AMHERST — Windows to provide natural light and walls to diminish noise, along with fresh air and full accessibility, exist in the art room at Fort River School.
But it’s a privilege that many children who are taught in the 1970s-era school only have when they are in Nicole Singer’s classroom.
“All Amherst students deserve more than the minimum all day long,” said Singer, speaking at a rally on the front steps of Town Hall Monday evening.
Much of the space, like that at Wildwood School, is a challenging environment to learn and teach because of the open-classroom layout.
“Our home is crumbling fast, and we can’t wait another 10 years to have our basic needs met,” Singer said.
Singer is among 147 teachers and staff from the three elementary schools in Amherst who signed a petition, presented to the Select Board Monday, that endorses the building of two new co-located schools at the Wildwood School site on Strong Street, at a cost of $67.2 million, as well as an accompanying reconfiguration plan. The Massachusetts School Building Authority has pledged to provide $34 million to support the project.
Town Meeting, which rejected the project in November, has an opportunity to reconsider the proposal Jan. 30 after another petition, with more than 200 certified signatures, was submitted to the Select Board last month.
About two hours after the rally, the Select Board, which previously agreed to put the article on a Town Meeting warrant, voted unanimously to recommend it.
Select Board member Andrew Steinberg said the existing two school buildings are not acceptable.
“We are providing good education there, but we are providing good education despite the buildings, not because of the buildings,” Steinberg said.

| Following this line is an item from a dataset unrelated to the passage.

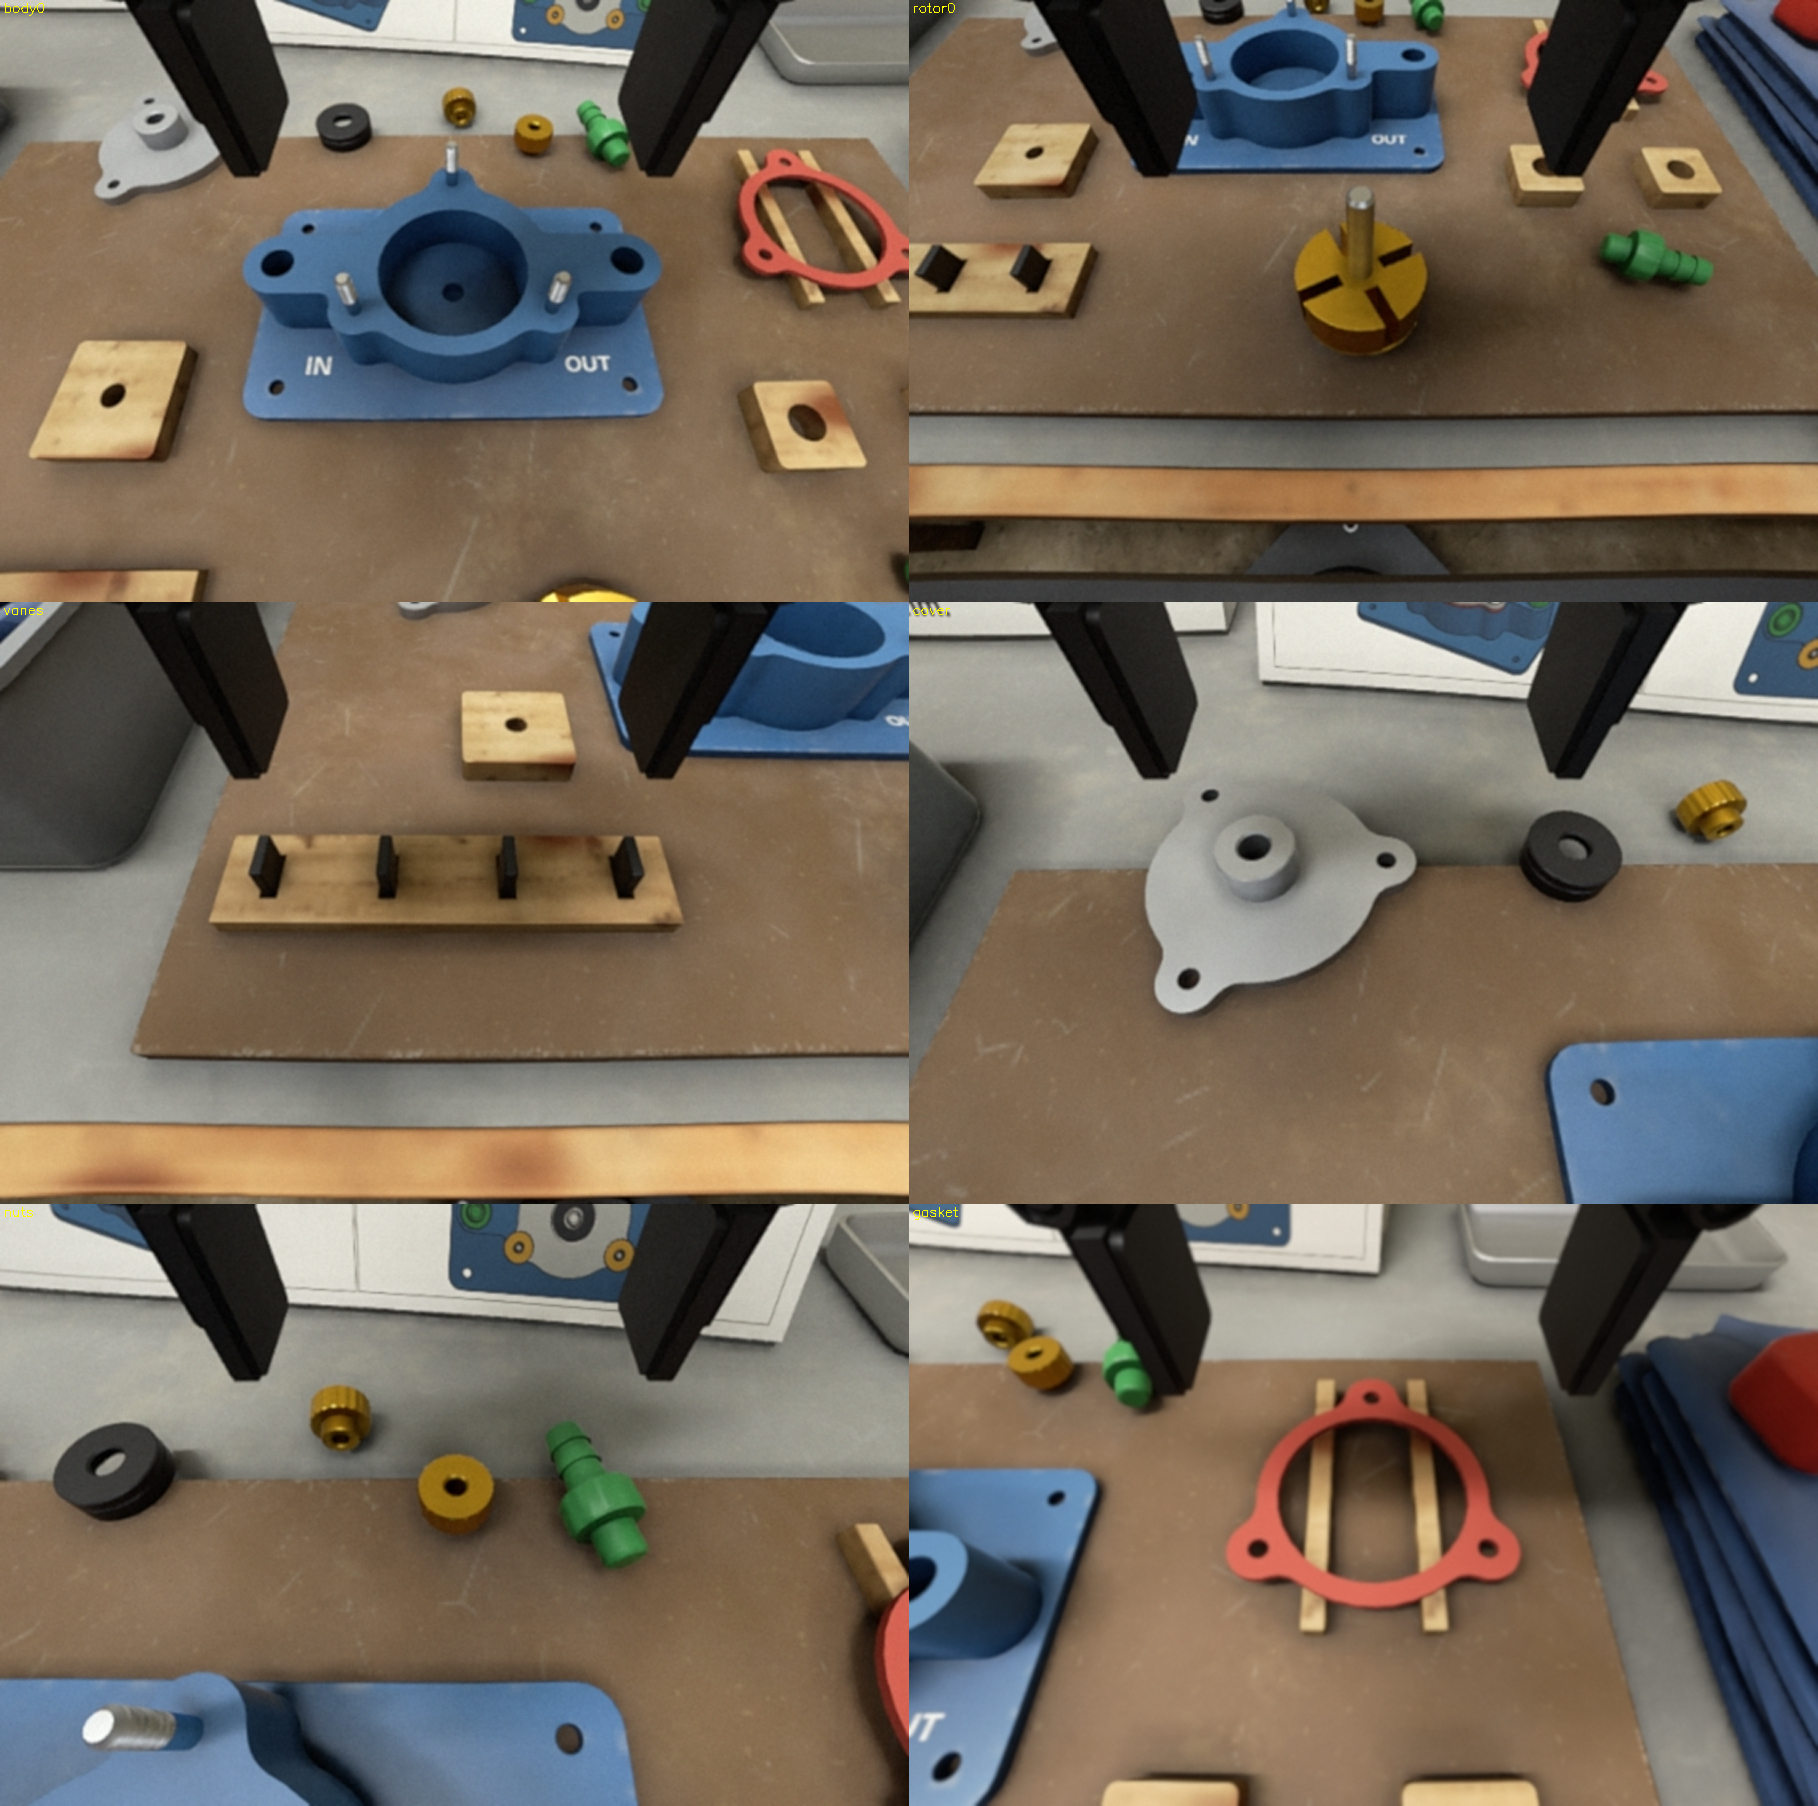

Parent and Town Meeting Precinct 7 member Rebekah Demling, who led the original petition drive, said Town Meeting should reconsider the project because there is clear information that the $34 million state grant will be lost if the plans are not approved by March 31. The design can’t be changed, he said.
“We owe our kids more than a promise that their schools will be accessible and acceptable,” Demling told the Select Board.
The Proposition 2½ debt exclusion for the project was approved by voters last fall, narrowly winning a majority, but Town Meeting in November, with 108 against and 106 in favor, fell 37 votes short of the two-thirds majority needed to authorize borrowing.
Demling and others who support the project believe that the legislative body was misled on teacher support, which has been rectified with the petition signed by 83 percent of Wildwood’s classroom teachers, paraprofessionals, specialists and administrative staff, and 88 percent of Fort River classroom teachers.
The teacher petition reads: “We, the undersigned, support the educational plan; we support the early childhood center as an effective way to help more children start school ready to learn; we believe the transition from 1st to 2nd grade will be manageable as all students do it together; we support the twinned, small, 2-6 schools; and most importantly, knowing now how long we will need to wait to build new schools based on the decision of the MSBA, we respectfully ask Town Meeting to reconsider Article 2.”
Joined by parents and children, Singer was one of three teachers who spoke at a rally in support of presenting the petition to the Select Board.
Linda Prothers, a Crocker Farm preschool teacher who has taught in Amherst for more than 28 years, said early childhood education would be further legitimized with the project.
“By creating an early education center, the district could add two new preschool classrooms, and we would be able to add up to 30 new students,” Prothers said.
Kristen Roeder, a sixth-grade teacher at Wildwood, said science labs and other similar spaces would be in the new, modern building.
“My colleagues and I are genuinely excited at the prospect of being able to teach all of our community’s children in this amazing new building,” Roeder said.
Should the project fail again, the Amherst’s proposal would be removed from MSBA funding and the school and town would have to begin applying for funding again with new statements of interest submitted for both Wildwood and Fort River elementary schools.
One Town Meeting member who will change his vote is Christopher Riddle of Precinct 2, who abstained in November. A retired architect, he said renovation is not practical.
“Please forget the idea that we can renovate these schools,” Riddle said.
Both Wildwood and Fort River need repairs, including a new boiler for Wildwood and a new roof for Fort River.
Critics of the project, though, say that the it is not worth losing the town’s traditional neighborhood schools and replacing them with a “mega school.”